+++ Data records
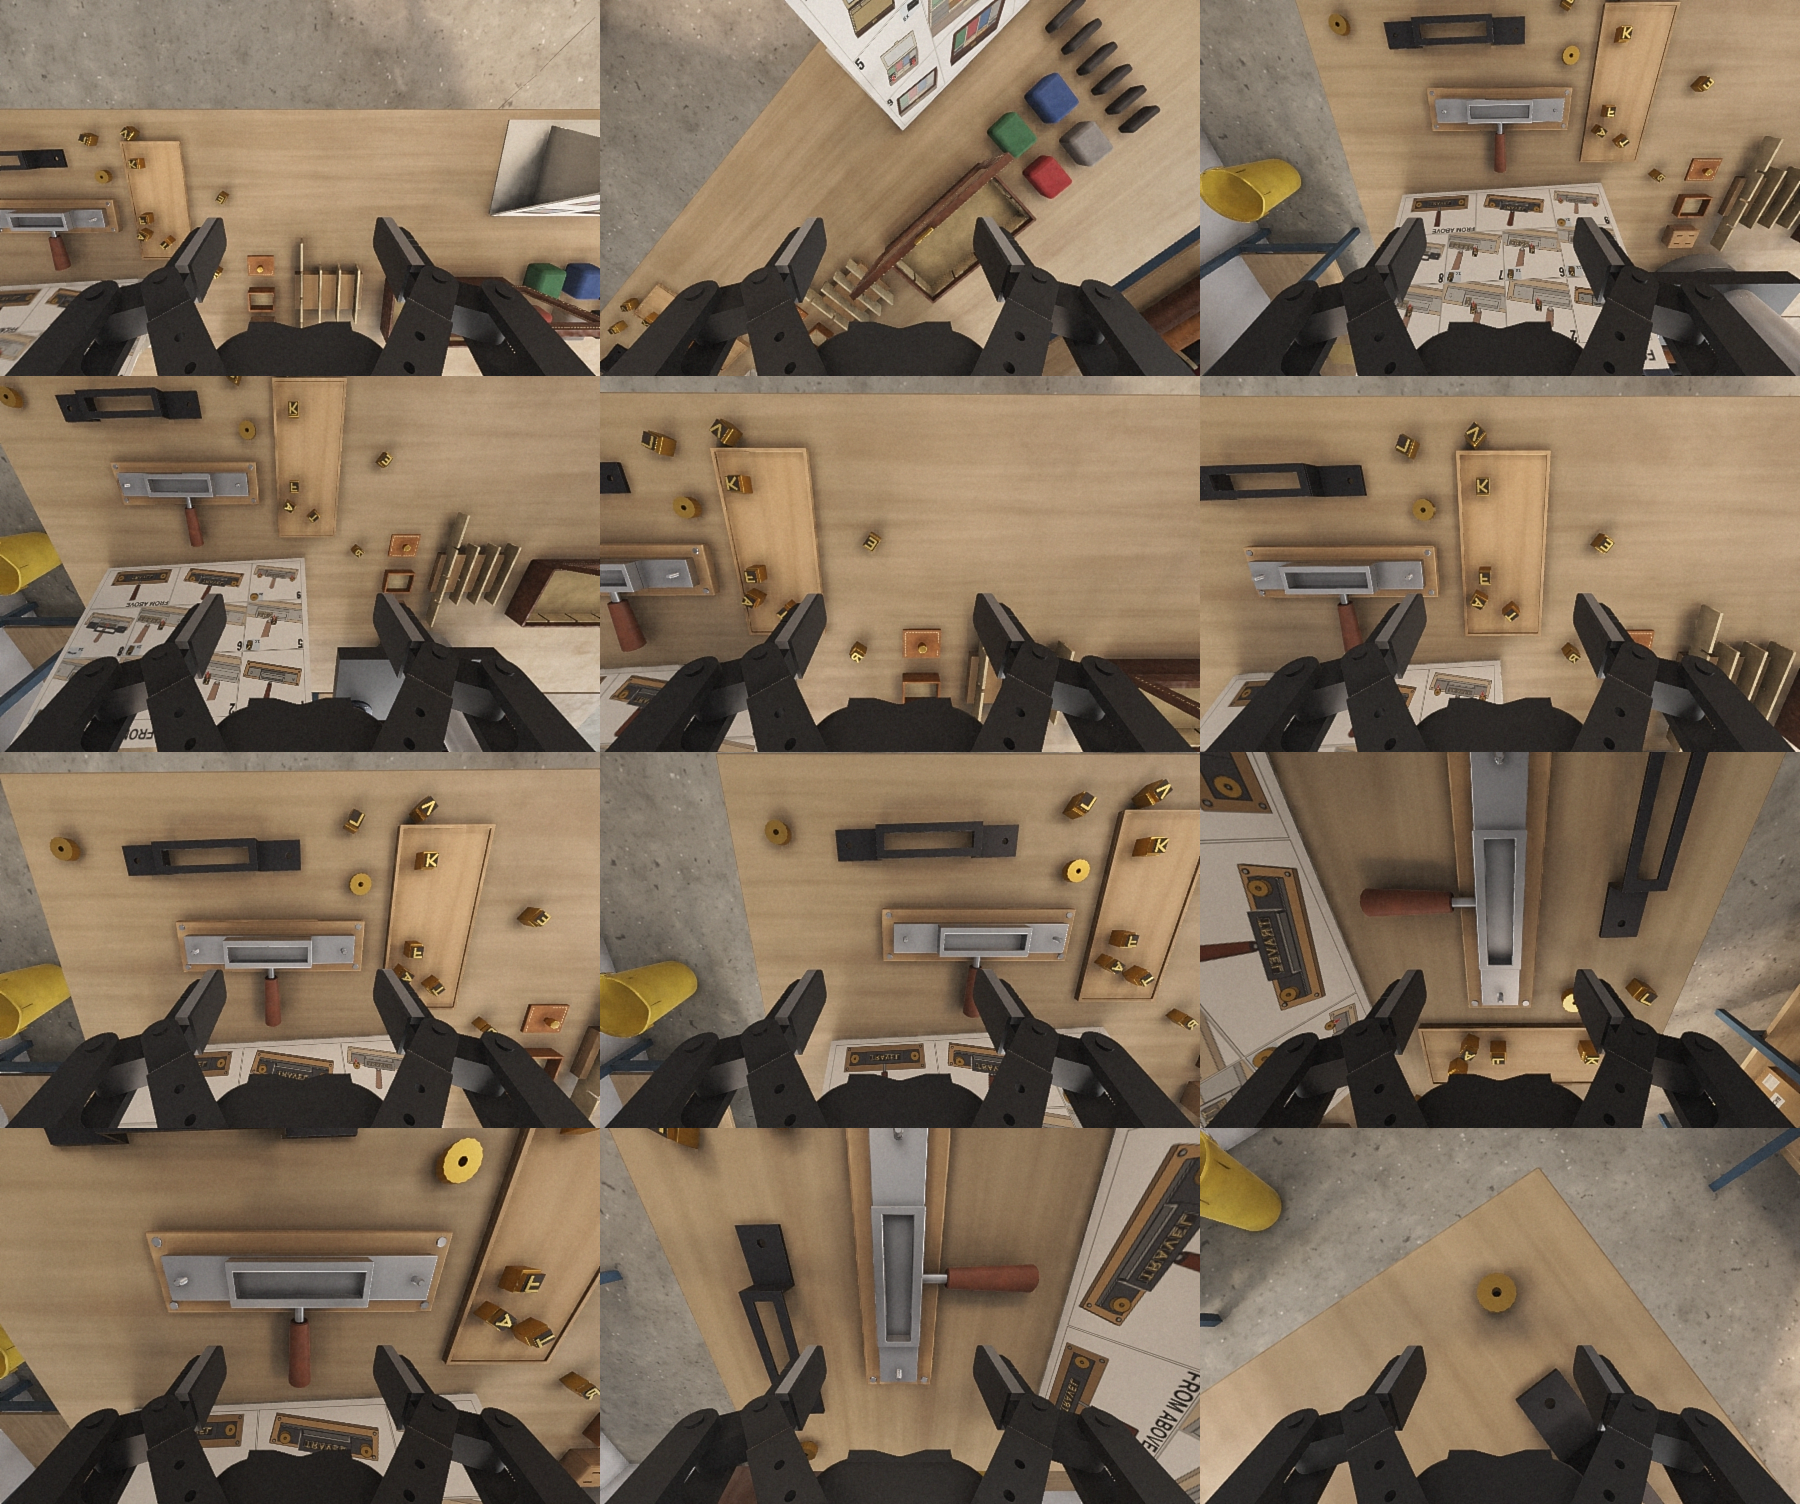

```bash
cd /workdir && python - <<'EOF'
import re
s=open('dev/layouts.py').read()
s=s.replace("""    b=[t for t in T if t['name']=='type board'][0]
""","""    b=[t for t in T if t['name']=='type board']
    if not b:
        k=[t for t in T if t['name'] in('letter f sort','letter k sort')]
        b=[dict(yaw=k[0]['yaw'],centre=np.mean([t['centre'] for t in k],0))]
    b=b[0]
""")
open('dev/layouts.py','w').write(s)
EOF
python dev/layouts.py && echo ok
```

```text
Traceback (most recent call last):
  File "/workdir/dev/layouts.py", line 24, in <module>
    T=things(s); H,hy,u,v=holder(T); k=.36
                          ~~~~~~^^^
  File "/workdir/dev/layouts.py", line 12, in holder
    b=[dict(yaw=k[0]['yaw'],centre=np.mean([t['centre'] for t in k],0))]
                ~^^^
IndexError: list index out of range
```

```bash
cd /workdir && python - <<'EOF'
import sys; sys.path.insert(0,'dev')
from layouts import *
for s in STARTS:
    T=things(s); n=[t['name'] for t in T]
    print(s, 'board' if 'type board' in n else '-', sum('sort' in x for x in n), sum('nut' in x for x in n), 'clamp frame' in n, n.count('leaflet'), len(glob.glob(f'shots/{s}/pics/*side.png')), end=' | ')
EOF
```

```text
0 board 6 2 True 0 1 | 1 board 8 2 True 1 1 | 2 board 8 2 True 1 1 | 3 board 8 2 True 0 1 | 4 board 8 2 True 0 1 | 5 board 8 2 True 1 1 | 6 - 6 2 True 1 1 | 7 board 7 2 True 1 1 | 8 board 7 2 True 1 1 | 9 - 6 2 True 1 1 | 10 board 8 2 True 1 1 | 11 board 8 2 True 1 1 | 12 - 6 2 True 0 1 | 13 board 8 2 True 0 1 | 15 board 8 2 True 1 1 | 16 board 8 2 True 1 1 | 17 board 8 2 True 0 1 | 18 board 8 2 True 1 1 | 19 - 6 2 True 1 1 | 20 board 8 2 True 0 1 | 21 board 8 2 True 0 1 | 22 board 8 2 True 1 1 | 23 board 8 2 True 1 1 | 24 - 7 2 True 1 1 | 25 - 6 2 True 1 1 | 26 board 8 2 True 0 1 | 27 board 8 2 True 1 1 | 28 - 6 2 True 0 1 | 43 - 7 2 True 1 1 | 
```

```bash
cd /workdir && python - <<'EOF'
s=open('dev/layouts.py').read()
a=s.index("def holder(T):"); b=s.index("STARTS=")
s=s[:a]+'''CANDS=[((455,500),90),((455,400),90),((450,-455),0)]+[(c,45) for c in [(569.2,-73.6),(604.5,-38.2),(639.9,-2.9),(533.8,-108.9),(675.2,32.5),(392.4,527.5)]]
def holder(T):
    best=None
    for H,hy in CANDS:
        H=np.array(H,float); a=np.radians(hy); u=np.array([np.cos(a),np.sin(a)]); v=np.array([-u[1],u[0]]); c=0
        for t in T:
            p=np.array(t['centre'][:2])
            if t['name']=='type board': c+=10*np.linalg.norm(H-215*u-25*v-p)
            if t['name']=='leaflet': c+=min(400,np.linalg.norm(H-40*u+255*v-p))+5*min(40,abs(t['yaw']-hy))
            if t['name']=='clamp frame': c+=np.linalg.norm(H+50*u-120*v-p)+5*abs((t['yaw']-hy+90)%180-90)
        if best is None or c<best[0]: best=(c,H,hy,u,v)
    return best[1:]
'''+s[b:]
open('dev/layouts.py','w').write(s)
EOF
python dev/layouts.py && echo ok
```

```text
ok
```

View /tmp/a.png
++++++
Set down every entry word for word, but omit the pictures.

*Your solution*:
```bash
cd /workdir && python - <<'EOF'
import re
s=open('dev/layouts.py').read()
s=s.replace("""    b=[t for t in T if t['name']=='type board'][0]
""","""    b=[t for t in T if t['name']=='type board']
    if not b:
        k=[t for t in T if t['name'] in('letter f sort','letter k sort')]
        b=[dict(yaw=k[0]['yaw'],centre=np.mean([t['centre'] for t in k],0))]
    b=b[0]
""")
open('dev/layouts.py','w').write(s)
EOF
python dev/layouts.py && echo ok
```

```text
Traceback (most recent call last):
  File "/workdir/dev/layouts.py", line 24, in <module>
    T=things(s); H,hy,u,v=holder(T); k=.36
                          ~~~~~~^^^
  File "/workdir/dev/layouts.py", line 12, in holder
    b=[dict(yaw=k[0]['yaw'],centre=np.mean([t['centre'] for t in k],0))]
                ~^^^
IndexError: list index out of range
```

```bash
cd /workdir && python - <<'EOF'
import sys; sys.path.insert(0,'dev')
from layouts import *
for s in STARTS:
    T=things(s); n=[t['name'] for t in T]
    print(s, 'board' if 'type board' in n else '-', sum('sort' in x for x in n), sum('nut' in x for x in n), 'clamp frame' in n, n.count('leaflet'), len(glob.glob(f'shots/{s}/pics/*side.png')), end=' | ')
EOF
```

```text
0 board 6 2 True 0 1 | 1 board 8 2 True 1 1 | 2 board 8 2 True 1 1 | 3 board 8 2 True 0 1 | 4 board 8 2 True 0 1 | 5 board 8 2 True 1 1 | 6 - 6 2 True 1 1 | 7 board 7 2 True 1 1 | 8 board 7 2 True 1 1 | 9 - 6 2 True 1 1 | 10 board 8 2 True 1 1 | 11 board 8 2 True 1 1 | 12 - 6 2 True 0 1 | 13 board 8 2 True 0 1 | 15 board 8 2 True 1 1 | 16 board 8 2 True 1 1 | 17 board 8 2 True 0 1 | 18 board 8 2 True 1 1 | 19 - 6 2 True 1 1 | 20 board 8 2 True 0 1 | 21 board 8 2 True 0 1 | 22 board 8 2 True 1 1 | 23 board 8 2 True 1 1 | 24 - 7 2 True 1 1 | 25 - 6 2 True 1 1 | 26 board 8 2 True 0 1 | 27 board 8 2 True 1 1 | 28 - 6 2 True 0 1 | 43 - 7 2 True 1 1 | 
```

```bash
cd /workdir && python - <<'EOF'
s=open('dev/layouts.py').read()
a=s.index("def holder(T):"); b=s.index("STARTS=")
s=s[:a]+'''CANDS=[((455,500),90),((455,400),90),((450,-455),0)]+[(c,45) for c in [(569.2,-73.6),(604.5,-38.2),(639.9,-2.9),(533.8,-108.9),(675.2,32.5),(392.4,527.5)]]
def holder(T):
    best=None
    for H,hy in CANDS:
        H=np.array(H,float); a=np.radians(hy); u=np.array([np.cos(a),np.sin(a)]); v=np.array([-u[1],u[0]]); c=0
        for t in T:
            p=np.array(t['centre'][:2])
            if t['name']=='type board': c+=10*np.linalg.norm(H-215*u-25*v-p)
            if t['name']=='leaflet': c+=min(400,np.linalg.norm(H-40*u+255*v-p))+5*min(40,abs(t['yaw']-hy))
            if t['name']=='clamp frame': c+=np.linalg.norm(H+50*u-120*v-p)+5*abs((t['yaw']-hy+90)%180-90)
        if best is None or c<best[0]: best=(c,H,hy,u,v)
    return best[1:]
'''+s[b:]
open('dev/layouts.py','w').write(s)
EOF
python dev/layouts.py && echo ok
```

```text
ok
```

View /tmp/a.png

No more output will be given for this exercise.